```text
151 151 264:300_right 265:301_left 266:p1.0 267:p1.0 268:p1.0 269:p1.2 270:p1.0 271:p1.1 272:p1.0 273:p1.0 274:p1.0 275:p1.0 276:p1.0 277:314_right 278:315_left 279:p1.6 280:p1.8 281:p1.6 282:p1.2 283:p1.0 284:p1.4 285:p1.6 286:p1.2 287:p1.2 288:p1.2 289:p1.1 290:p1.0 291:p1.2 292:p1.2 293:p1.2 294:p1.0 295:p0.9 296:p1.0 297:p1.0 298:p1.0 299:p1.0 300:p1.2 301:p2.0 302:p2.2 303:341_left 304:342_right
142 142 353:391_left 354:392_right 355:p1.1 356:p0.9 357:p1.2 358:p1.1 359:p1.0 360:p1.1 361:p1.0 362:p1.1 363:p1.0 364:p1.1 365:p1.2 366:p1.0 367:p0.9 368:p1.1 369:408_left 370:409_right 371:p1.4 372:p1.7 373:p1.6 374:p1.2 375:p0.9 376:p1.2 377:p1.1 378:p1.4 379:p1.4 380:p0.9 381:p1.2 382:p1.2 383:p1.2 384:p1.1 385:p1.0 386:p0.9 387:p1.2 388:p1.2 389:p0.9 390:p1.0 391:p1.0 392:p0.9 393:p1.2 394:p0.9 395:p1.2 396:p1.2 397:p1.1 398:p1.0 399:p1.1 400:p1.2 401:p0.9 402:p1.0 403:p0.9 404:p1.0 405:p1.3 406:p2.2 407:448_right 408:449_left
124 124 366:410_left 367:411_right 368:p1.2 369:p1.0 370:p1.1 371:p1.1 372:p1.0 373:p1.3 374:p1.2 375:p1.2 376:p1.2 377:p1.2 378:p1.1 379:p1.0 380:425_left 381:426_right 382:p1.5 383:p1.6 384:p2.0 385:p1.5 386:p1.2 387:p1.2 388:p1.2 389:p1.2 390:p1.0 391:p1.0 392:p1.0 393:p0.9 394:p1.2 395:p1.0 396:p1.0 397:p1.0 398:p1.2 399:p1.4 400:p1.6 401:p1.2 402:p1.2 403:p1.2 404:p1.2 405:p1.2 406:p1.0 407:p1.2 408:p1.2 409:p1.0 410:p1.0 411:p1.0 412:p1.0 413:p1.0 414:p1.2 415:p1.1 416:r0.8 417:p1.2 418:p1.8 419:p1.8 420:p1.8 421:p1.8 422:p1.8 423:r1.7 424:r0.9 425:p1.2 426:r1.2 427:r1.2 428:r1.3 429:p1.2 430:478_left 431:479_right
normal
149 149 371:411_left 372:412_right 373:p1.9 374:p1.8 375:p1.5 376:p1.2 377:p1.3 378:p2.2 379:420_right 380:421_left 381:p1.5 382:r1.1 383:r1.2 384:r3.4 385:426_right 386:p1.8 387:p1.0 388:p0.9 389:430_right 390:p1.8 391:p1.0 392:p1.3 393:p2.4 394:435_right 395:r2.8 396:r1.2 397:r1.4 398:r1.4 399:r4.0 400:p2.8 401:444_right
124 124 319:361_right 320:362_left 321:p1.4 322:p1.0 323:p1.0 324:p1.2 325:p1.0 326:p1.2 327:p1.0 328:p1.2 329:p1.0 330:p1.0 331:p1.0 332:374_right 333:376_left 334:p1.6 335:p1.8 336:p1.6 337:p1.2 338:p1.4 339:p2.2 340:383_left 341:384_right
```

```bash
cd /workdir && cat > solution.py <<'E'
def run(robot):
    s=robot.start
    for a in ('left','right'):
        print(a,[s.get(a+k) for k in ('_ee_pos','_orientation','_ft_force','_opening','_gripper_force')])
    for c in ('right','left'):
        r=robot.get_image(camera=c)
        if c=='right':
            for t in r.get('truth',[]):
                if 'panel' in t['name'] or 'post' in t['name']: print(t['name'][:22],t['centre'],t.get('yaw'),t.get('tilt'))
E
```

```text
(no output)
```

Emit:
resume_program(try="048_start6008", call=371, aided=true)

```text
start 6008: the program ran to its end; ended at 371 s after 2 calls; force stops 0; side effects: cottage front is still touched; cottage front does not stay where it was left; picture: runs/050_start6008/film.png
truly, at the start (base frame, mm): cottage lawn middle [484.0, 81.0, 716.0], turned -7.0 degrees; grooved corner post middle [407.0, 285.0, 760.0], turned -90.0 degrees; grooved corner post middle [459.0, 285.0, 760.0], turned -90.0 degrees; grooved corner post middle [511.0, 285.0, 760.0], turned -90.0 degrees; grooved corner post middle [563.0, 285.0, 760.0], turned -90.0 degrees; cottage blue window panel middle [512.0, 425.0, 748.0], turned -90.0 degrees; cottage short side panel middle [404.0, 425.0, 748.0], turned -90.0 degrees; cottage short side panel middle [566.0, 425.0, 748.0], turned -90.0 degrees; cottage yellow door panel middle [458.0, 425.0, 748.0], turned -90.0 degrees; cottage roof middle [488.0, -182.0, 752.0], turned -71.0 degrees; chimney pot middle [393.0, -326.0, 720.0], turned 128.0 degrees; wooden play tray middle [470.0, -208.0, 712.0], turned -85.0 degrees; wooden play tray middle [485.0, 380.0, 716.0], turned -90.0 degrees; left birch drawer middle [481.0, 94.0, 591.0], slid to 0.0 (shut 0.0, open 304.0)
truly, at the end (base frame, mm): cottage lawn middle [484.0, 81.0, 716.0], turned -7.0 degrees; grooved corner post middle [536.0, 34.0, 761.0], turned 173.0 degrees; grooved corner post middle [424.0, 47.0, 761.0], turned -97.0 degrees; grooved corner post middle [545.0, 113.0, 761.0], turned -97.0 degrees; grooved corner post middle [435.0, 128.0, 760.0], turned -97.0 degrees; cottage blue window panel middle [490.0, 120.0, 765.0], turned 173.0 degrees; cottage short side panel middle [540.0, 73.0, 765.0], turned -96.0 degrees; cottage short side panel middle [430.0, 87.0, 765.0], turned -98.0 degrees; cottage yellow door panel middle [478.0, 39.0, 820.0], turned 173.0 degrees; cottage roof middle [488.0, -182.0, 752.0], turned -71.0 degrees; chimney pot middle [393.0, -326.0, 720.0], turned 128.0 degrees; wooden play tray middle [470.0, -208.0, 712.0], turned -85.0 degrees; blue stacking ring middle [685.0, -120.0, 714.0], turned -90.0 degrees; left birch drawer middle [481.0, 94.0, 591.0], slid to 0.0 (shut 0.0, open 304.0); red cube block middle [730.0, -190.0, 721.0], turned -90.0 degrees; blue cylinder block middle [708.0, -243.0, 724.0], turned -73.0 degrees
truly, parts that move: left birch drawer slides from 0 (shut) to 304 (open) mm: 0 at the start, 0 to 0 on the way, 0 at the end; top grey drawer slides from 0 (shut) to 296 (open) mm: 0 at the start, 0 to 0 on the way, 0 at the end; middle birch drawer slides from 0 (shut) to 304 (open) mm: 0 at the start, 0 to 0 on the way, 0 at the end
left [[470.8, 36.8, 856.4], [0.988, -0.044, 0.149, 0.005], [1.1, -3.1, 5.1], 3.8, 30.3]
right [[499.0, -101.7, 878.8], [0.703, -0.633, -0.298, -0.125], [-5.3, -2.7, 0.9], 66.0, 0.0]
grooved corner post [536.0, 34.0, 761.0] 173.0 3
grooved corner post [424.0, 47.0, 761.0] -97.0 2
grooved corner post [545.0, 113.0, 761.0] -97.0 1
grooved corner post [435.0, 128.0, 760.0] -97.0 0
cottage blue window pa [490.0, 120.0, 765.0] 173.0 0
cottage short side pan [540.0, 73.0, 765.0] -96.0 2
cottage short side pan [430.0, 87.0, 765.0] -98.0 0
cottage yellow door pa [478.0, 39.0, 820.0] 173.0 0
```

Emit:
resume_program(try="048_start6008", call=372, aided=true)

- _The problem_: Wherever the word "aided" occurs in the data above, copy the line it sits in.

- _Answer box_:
resume_program(try="048_start6008", call=371, aided=true)
resume_program(try="048_start6008", call=372, aided=true)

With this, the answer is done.